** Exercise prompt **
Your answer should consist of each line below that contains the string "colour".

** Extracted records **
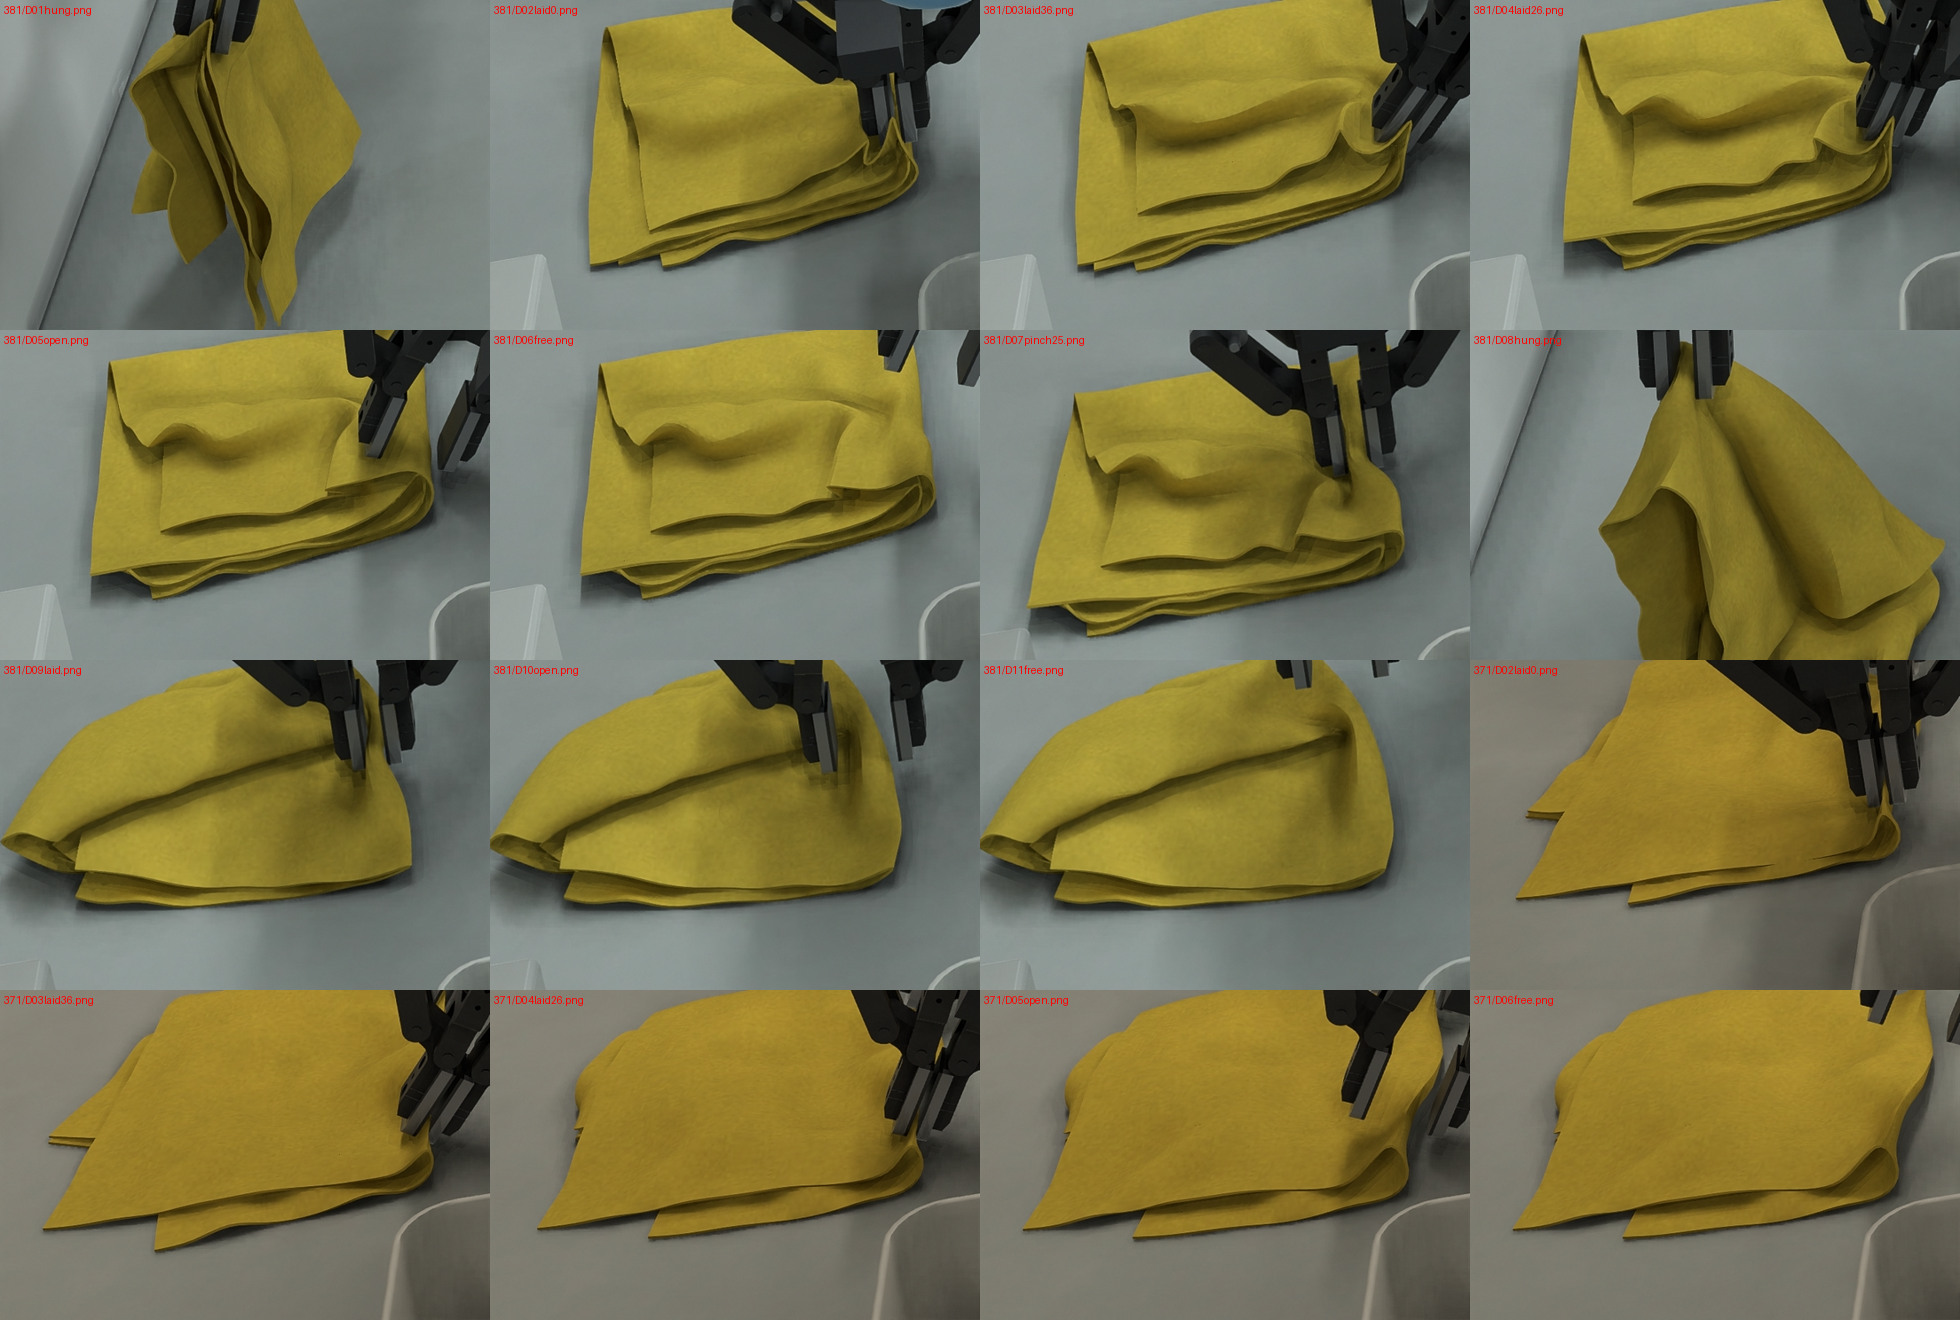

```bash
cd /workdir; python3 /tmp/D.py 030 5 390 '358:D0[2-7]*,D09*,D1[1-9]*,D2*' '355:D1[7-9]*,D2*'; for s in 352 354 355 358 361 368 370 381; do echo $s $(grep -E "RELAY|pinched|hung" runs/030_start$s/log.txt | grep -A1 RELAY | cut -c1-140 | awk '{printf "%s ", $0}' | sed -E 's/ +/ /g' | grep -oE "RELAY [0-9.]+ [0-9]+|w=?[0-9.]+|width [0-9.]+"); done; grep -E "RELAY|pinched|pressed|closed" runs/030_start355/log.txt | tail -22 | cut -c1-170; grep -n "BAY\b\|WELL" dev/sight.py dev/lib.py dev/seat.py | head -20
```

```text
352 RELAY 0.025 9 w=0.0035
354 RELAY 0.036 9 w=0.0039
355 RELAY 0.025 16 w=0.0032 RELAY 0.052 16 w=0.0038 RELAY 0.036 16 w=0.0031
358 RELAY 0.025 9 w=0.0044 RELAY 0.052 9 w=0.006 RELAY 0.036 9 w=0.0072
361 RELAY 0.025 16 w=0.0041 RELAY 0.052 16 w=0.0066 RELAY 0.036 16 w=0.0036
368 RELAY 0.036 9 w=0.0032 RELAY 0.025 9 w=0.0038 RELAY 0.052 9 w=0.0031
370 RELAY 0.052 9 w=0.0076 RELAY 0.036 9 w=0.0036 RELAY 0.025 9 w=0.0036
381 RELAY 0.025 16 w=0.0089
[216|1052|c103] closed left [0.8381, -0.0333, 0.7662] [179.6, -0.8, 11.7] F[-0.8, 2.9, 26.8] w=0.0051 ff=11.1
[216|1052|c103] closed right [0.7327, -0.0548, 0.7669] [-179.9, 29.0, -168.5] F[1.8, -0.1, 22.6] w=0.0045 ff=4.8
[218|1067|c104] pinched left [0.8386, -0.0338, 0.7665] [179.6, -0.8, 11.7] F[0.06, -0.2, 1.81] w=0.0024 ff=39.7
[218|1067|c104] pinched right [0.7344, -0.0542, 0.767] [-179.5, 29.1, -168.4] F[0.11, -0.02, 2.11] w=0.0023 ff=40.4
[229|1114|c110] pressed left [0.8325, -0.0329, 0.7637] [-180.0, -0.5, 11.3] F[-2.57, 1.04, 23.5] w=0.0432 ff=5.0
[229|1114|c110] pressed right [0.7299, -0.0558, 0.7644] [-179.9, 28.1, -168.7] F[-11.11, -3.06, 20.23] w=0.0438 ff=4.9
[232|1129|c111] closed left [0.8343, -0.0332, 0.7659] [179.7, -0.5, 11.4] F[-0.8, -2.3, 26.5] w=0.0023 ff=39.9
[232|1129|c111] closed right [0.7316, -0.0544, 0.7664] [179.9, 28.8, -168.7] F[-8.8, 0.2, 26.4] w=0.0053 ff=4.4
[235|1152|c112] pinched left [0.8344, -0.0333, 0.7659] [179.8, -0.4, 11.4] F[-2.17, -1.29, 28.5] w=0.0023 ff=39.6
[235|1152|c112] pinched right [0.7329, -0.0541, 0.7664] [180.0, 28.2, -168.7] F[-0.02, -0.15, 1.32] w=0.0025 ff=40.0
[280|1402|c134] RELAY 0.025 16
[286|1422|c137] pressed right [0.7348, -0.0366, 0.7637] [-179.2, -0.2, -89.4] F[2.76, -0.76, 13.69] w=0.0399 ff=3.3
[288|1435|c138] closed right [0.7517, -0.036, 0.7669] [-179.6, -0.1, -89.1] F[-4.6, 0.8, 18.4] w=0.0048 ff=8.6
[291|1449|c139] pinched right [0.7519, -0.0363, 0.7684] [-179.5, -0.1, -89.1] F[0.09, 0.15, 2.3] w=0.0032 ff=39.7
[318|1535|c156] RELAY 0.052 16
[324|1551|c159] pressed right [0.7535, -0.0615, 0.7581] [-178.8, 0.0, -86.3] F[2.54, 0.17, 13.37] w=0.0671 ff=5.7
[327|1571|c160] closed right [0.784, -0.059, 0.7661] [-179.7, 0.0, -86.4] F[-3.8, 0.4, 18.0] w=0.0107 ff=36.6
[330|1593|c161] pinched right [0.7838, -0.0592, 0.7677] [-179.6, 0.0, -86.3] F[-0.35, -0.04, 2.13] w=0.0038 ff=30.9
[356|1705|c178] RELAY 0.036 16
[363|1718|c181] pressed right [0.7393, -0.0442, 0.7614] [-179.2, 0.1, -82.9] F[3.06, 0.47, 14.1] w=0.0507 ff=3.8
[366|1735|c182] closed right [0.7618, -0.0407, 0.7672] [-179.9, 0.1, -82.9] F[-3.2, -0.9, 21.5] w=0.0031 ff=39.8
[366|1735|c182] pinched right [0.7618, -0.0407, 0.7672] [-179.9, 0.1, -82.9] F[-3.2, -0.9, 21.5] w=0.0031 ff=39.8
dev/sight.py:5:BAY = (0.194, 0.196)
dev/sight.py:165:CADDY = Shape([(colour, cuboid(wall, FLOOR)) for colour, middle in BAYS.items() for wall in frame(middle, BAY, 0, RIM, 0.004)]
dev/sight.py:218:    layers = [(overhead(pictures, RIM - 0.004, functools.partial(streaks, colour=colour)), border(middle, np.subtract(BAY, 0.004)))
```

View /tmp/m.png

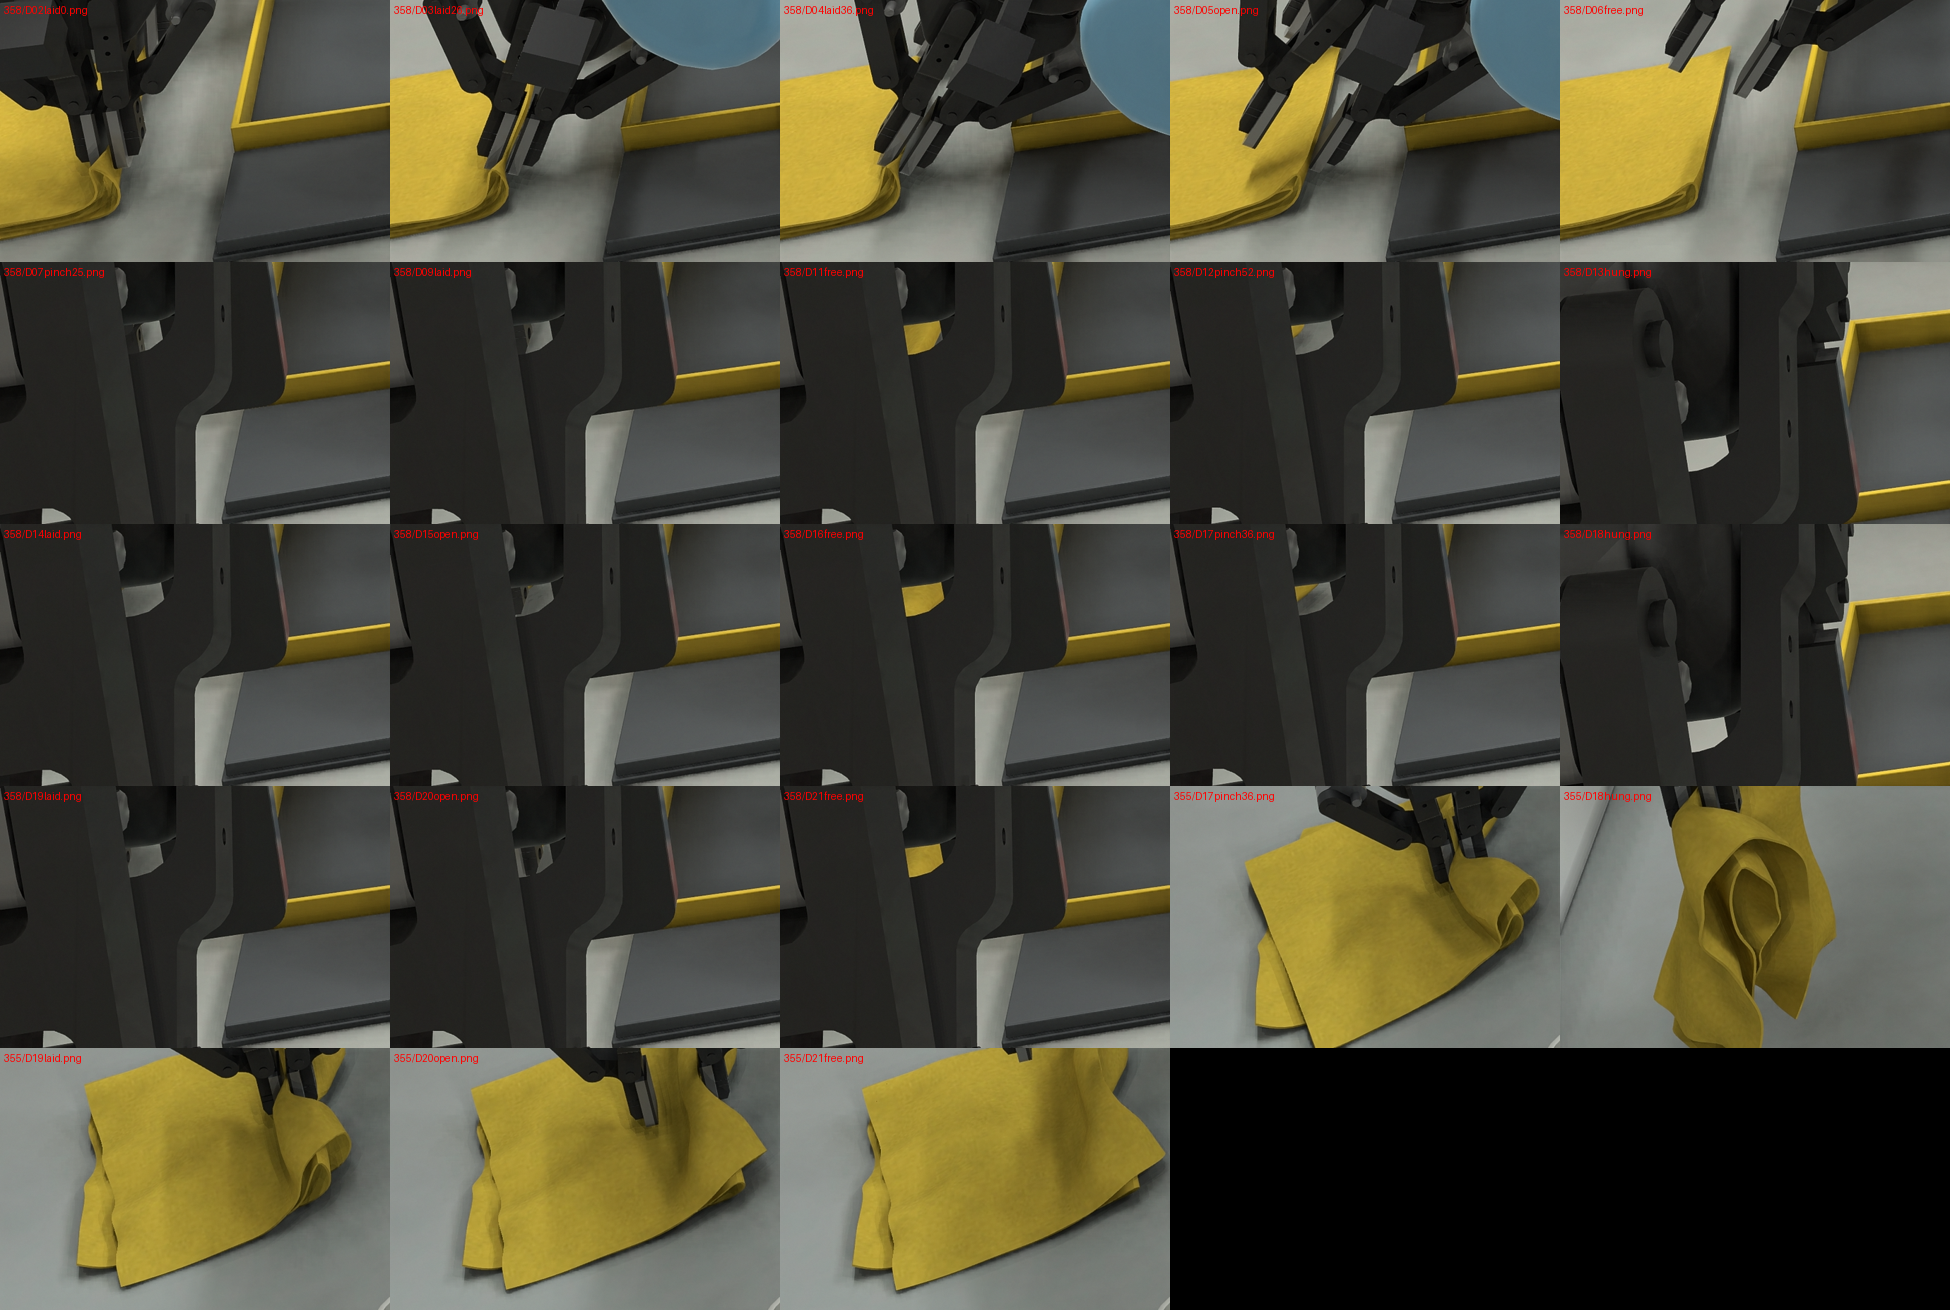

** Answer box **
dev/sight.py:165:CADDY = Shape([(colour, cuboid(wall, FLOOR)) for colour, middle in BAYS.items() for wall in frame(middle, BAY, 0, RIM, 0.004)]
dev/sight.py:218:    layers = [(overhead(pictures, RIM - 0.004, functools.partial(streaks, colour=colour)), border(middle, np.subtract(BAY, 0.004)))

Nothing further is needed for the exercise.